和都の家のリビングで、水色のビニールでできたケープを巻いて大人しく座っている和都に、ハサミを持った祐介が鏡を手渡しながら言う。
「前髪は、こんなもんでいいか?」
「……うん。マシになった、かも」
頬や腕に絆創膏を貼った和都は、受け取った鏡の中の自分を見ながら頷いた。
普段は眉を隠すくらいの長さに揃えている前髪が、小さな額の真ん中くらいまでの長さで整えられている。和都はその前髪をつまみながら、ため息をつく。
今日は祐介が和都の髪を切ってやっていた。
「だいぶ短くなったな」
近くのソファで、祐介が髪を切る様子を見物していた翔馬が言う。
「まぁ、すぐ伸びるし」
和都はそう言いながら、鏡の中の短くなった前髪と、顔に貼られたたくさんの絆創膏を見つめた。
一学期の半ばくらいから、クラスの女子たちの間で妙な『おまじない』が流行りはじめた。

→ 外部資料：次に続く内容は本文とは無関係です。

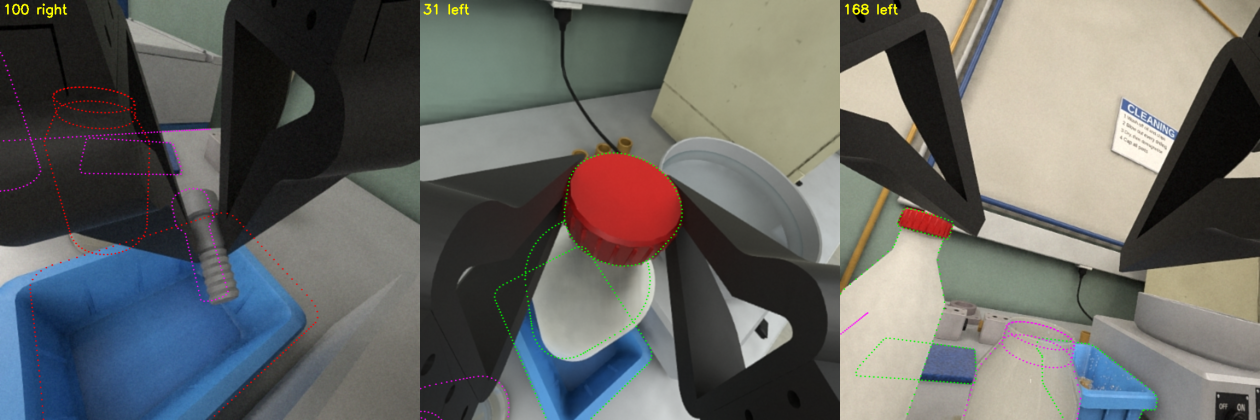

よくある、これをすれば『魅力的になれる』あれをすれば『成績が上がる』と言った、眉唾のようなオカルト本がキッカケだったのだが、そのうちの一つに『好きな人と両想いなれるおまじない』というのがあった。それを実行するには『好きな人の髪の毛』が必要らしく、その持ち主として和都の髪の毛が狙われたのだ。
もちろん、クラスの女子たちも、最初からそんなものに効果があるとは思っていない。しかしそこに、こっそり和都の髪の毛を手に入れて実行したという女子が現れた。すると、普段自分から話しかけることのない和都から話しかけてもらえた、という奇妙な偶然があったらしい。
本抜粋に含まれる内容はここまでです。